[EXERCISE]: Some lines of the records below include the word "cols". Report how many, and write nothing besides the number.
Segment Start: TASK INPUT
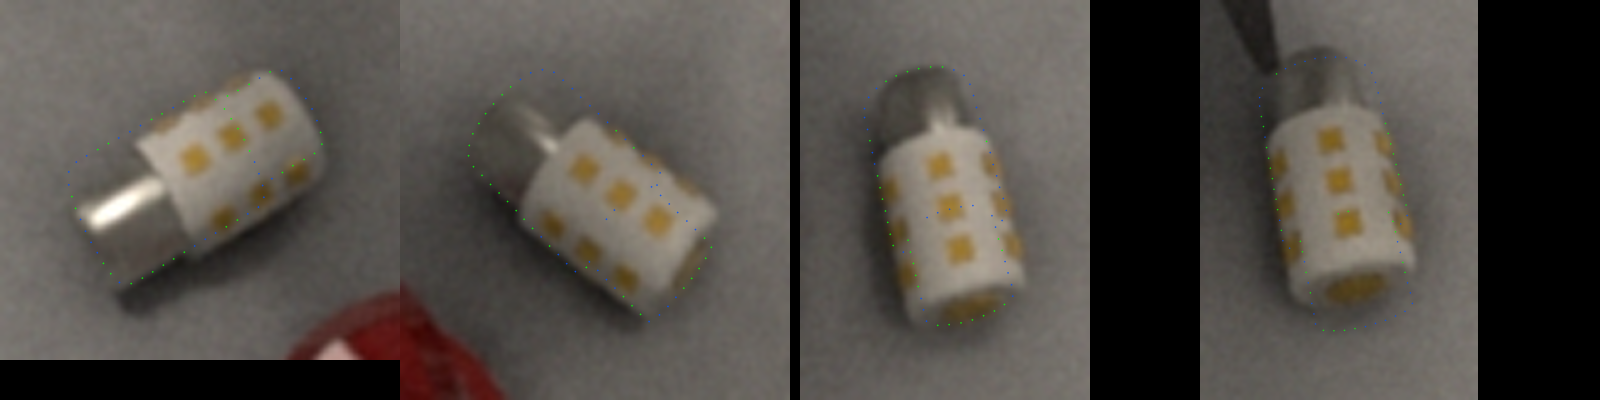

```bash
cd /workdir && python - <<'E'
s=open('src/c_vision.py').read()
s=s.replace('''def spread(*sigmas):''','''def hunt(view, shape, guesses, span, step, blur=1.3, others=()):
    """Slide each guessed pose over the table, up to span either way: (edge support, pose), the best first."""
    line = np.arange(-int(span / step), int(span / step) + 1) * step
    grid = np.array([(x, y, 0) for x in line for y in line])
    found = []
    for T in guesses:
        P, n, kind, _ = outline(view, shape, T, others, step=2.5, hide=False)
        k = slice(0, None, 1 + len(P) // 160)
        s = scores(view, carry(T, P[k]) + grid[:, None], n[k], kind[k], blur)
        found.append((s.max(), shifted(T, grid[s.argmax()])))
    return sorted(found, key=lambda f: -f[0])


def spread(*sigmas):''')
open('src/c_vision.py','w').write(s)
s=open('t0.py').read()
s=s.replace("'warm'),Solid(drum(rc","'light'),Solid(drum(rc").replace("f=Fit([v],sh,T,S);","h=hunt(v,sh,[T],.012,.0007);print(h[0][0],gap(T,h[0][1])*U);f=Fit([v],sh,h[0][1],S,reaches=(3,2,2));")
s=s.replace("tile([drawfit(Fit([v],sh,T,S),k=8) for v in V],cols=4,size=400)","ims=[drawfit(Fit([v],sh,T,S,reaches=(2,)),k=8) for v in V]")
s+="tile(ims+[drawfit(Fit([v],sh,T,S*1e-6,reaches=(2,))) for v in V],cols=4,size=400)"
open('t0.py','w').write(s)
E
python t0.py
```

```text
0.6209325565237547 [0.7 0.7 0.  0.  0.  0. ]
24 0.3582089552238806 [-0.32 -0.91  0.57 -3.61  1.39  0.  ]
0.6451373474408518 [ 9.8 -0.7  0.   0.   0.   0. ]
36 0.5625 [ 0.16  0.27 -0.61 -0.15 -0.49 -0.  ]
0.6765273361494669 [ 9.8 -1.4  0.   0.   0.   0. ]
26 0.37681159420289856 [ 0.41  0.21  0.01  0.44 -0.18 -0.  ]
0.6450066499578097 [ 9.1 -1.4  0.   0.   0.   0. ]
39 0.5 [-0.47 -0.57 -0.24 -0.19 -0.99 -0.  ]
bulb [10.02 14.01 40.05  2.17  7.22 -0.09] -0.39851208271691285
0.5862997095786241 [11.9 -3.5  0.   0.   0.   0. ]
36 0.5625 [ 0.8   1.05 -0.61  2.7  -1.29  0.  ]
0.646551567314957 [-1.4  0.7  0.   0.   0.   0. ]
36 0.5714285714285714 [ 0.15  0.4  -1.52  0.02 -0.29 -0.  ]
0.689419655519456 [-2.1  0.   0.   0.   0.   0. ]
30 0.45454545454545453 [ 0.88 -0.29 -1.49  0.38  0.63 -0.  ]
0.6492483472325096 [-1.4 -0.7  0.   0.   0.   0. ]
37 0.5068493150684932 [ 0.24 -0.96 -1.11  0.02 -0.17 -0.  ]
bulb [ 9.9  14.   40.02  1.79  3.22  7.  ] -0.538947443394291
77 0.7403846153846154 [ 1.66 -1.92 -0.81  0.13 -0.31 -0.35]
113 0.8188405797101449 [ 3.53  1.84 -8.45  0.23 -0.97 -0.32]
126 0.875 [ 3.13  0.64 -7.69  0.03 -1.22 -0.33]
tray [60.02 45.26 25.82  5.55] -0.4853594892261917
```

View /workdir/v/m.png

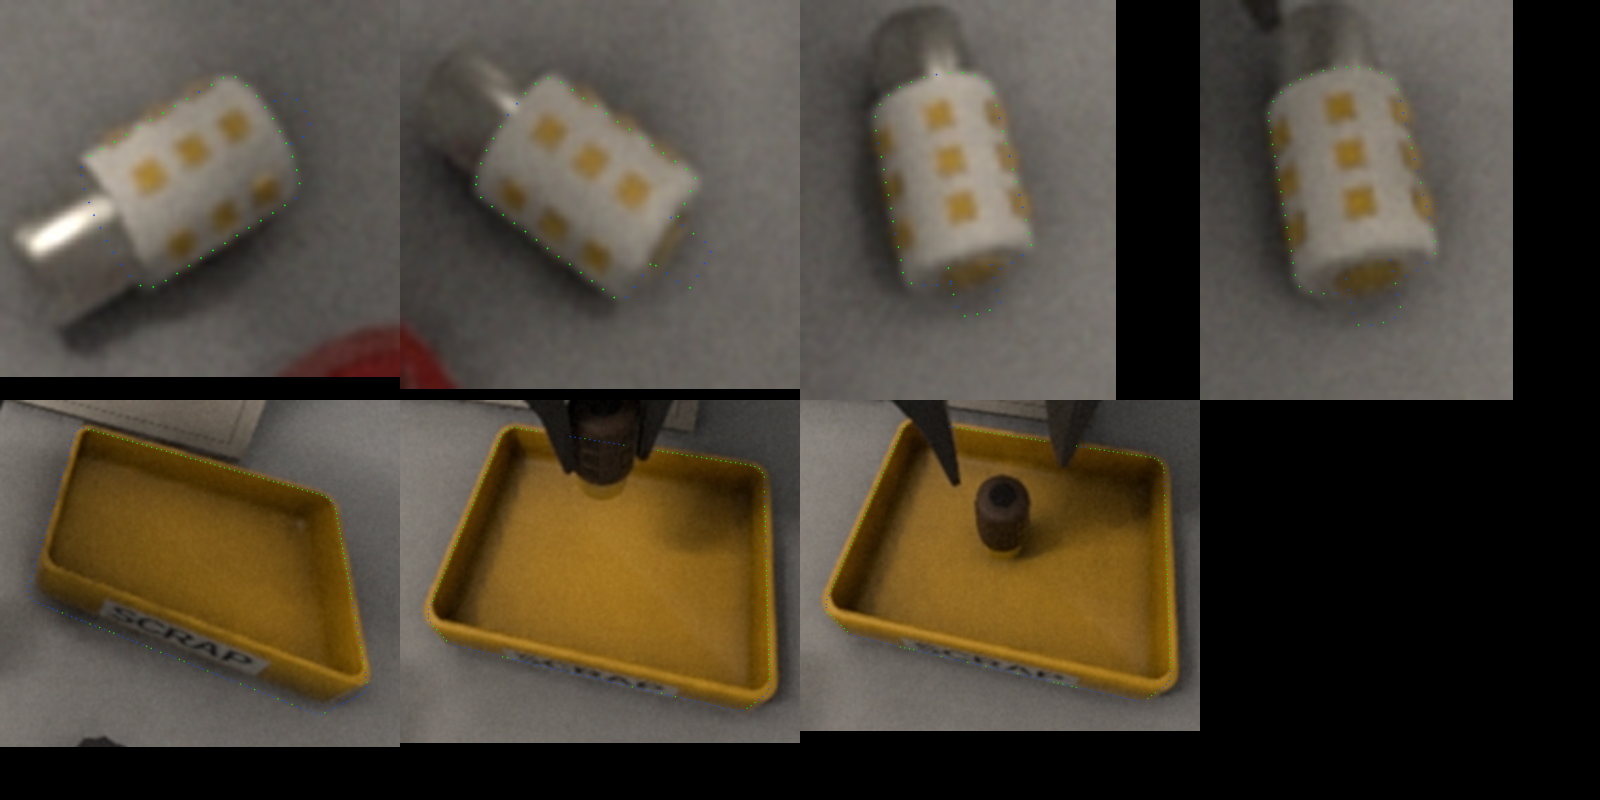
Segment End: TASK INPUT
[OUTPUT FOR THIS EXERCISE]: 2